Education needed to change sorcery mindset

Editorial

Sorcery is a term normally associated with rural areas in Papua New Guinea.
It connotes the kind of behaviour one would find in a village or a setting where people are not aware of the wider world and of modern society.
The last place one would expect to find a case of a sorcery-related killing is in the midst of the country’s largest city – Port Moresby. Metropolitan Superintendent for Port Moresby Police Benjamin Turi made comments this week that indicate this kind of mentality is more pervasive then thought and that there are those among the city’s population who have no qualms about seeking out and murdering another on the basis that he or she is thought to have practiced sorcery.
“Sorcery related killings are on the rise now. It is the case that involves people within a family attacking each other. It is happening in a little tribe from Eastern Highlands that resides in the city,” Turi said.
He said there were no laws covering such sorcery cases.
“It is straight forward murder because they are not doing it in their village but in the city,” he added.
The belief and in deed fear of sorcery is widespread in PNG however most of the cases have been isolated to rural areas in the provinces and to urban areas that are easily accessible by people from the villages and the districts.
Turi said more needed to be done by authorities toeducate the general public on the laws covering murder even for the reason of sorcery.
He felt compelled to raise this concern following two cases that happened over the weekend. One happened at Buswara settlement at 9-Mile in Port Moresby last Friday where a man from Eastern Highlands was accused by his family over sorcery.
Turi said a group of his relatives went to the settlement and allegedly attempted to kill him but police intervened.
Turi said another had happened at Badili yesterday where two people were confirmed dead.
He said their bodies were found inside their house after they were allegedly killed by their own relatives after they suspected them of sorcery.
They are also from Eastern Highlands. Turi said six of the suspects involved were arrested and in police custody.
He added that his men were continuing investigations.
One cannot doubt that the killing of a human being is both illegal and morally reprehensible however there is a cultural context which has been unwittingly reinforced by religion to some degree. Papua New Guineans consider themselves to be Christian – that is most people adhere to one of the denominations under the Christian faith.
In the Constitution and the National Pledge, we are reminded that PNG is a Christian nation that follows the values associated with the Holy Scriptures.
Sorcery is an evil practice and condemned in the Bible but we can say that the practice was in existence in one form or another long before PNG became a sovereign and independent nation.
Met Supt Turi is right to say people should appreciate where they are and how the law will measure and weigh their actions.
Murder is murder wherever you are and under any context, so how then do authorities reconcile this with the attitudes of the majority?
The short answer to that question has to be education, as alluded to by Turi.
An uneducated individual or some one who is semiliterate, from a rural community who has the experiences of that culture and the traditions and values it holds ingrained in him or her is more likely act according to those beliefs rather to what modern society and Christian principles holds as ethical, moral and lawful.

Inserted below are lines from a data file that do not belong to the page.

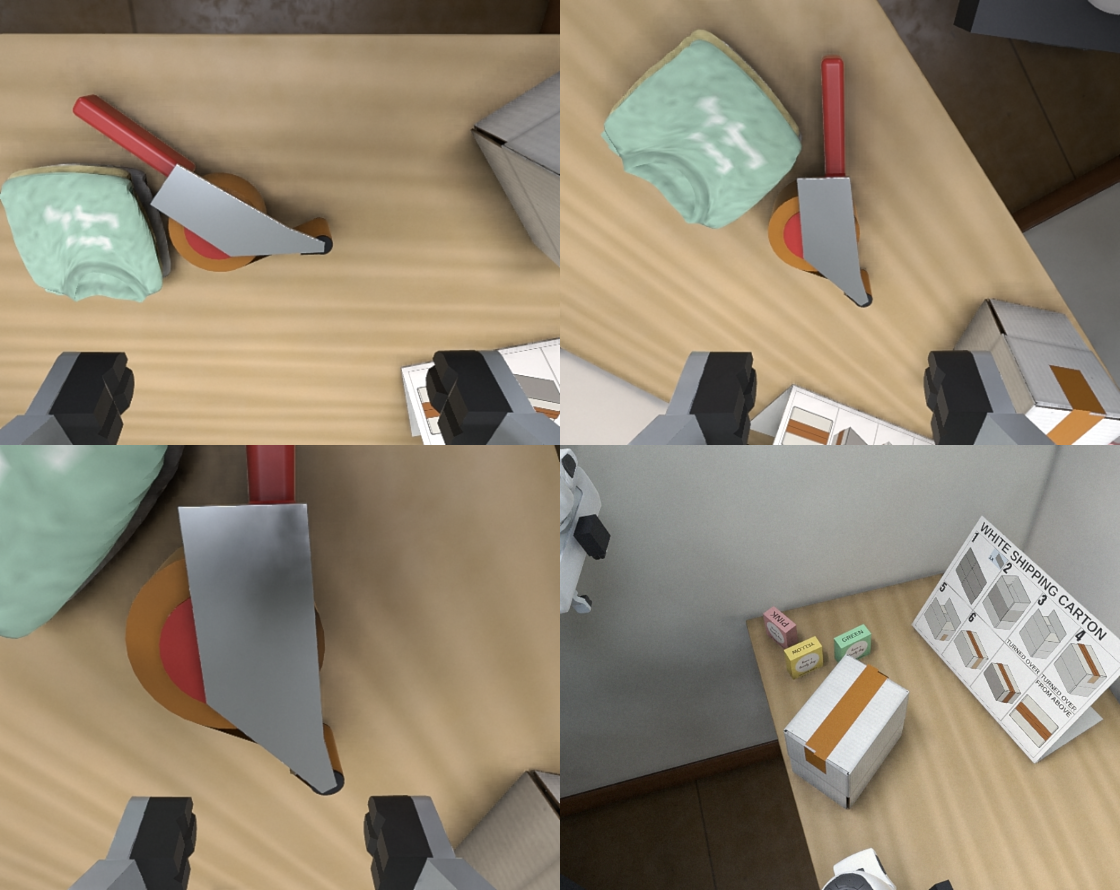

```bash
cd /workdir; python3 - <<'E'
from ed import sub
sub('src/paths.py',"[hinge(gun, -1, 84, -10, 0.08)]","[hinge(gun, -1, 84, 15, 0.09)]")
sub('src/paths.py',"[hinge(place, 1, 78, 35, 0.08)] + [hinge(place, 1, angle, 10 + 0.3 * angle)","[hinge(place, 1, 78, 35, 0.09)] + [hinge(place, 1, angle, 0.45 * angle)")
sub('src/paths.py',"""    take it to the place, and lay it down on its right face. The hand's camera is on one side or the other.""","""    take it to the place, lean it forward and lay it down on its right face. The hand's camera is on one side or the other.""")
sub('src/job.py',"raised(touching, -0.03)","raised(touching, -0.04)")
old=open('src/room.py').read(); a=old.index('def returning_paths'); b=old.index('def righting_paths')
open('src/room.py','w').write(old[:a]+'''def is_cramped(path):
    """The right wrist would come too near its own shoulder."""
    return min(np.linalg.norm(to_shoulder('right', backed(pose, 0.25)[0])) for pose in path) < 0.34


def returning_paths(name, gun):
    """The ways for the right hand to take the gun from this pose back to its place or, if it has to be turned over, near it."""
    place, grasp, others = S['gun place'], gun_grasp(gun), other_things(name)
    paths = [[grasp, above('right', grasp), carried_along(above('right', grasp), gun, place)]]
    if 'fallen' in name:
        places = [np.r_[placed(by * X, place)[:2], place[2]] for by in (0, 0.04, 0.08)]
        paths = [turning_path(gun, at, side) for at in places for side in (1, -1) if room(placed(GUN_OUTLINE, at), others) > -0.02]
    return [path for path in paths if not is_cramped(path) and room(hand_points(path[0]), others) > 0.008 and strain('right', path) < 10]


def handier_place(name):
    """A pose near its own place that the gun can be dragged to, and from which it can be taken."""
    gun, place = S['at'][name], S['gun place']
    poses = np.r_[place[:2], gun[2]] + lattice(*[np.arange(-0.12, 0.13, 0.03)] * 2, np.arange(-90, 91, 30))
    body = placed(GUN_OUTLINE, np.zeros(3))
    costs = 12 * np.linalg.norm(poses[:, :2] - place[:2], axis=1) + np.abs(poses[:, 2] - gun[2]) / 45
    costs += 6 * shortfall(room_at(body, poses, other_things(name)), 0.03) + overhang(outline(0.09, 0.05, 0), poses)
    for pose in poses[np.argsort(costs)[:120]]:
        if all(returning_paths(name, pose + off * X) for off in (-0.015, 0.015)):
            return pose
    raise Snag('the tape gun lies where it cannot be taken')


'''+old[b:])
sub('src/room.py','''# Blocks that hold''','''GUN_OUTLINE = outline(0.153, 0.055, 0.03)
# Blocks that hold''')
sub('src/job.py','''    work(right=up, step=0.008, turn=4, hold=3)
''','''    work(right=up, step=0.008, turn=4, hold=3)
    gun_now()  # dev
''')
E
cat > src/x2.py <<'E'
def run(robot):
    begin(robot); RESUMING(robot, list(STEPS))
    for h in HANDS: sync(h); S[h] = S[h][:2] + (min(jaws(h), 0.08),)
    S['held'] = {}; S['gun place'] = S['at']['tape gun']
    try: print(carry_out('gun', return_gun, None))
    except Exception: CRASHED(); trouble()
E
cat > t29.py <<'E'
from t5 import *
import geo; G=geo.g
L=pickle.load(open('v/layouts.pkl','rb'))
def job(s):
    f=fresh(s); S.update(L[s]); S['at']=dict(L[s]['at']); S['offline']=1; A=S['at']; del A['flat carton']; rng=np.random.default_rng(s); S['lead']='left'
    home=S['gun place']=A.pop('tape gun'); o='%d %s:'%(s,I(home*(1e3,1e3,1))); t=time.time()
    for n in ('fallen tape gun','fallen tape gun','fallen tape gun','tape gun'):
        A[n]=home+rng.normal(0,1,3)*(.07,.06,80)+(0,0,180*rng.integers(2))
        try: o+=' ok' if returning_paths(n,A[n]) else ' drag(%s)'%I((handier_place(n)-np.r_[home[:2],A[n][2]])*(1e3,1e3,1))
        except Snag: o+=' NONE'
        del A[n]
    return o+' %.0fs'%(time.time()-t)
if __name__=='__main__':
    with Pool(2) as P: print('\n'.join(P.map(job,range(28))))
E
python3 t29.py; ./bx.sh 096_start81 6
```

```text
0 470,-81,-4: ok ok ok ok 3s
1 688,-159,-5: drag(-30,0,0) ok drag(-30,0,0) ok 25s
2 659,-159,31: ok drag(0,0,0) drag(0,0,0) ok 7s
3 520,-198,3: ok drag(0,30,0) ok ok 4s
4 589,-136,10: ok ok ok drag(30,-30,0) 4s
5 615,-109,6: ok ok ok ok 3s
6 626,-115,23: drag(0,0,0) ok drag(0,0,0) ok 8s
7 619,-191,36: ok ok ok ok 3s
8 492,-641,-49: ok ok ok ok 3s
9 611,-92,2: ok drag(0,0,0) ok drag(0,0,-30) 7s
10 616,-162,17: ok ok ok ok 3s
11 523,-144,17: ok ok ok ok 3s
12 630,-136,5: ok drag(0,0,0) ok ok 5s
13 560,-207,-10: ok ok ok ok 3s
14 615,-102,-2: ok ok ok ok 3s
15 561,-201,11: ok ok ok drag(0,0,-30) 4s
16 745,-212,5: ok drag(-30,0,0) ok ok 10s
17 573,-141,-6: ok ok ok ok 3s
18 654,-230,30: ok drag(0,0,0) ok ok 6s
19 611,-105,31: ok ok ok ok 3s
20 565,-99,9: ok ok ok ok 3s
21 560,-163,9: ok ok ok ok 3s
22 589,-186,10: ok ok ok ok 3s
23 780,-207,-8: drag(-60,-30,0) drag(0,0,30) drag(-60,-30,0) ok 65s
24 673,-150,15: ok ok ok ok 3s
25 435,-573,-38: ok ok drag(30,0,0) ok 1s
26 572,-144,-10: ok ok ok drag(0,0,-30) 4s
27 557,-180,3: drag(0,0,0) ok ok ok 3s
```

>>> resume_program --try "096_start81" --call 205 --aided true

Hence, we have groups of people in Port Moresby still behaving as if what is good and proper and accepted in the province can be done in the city – the national capital no less.
But it shouldn’t be that just because people are in the city they should leave their modes of thinking and behaving behind, or worse yet repress them.
The answer is more comprehensive.
Government, police and community leaders in the provinces as well as the city must work in unison to change the mind sets of the people.
It may be costly and time consuming but it will be worth it in the end. What could be more pointless and costly then allowing people to behave one way in one part of the country and another in the other part?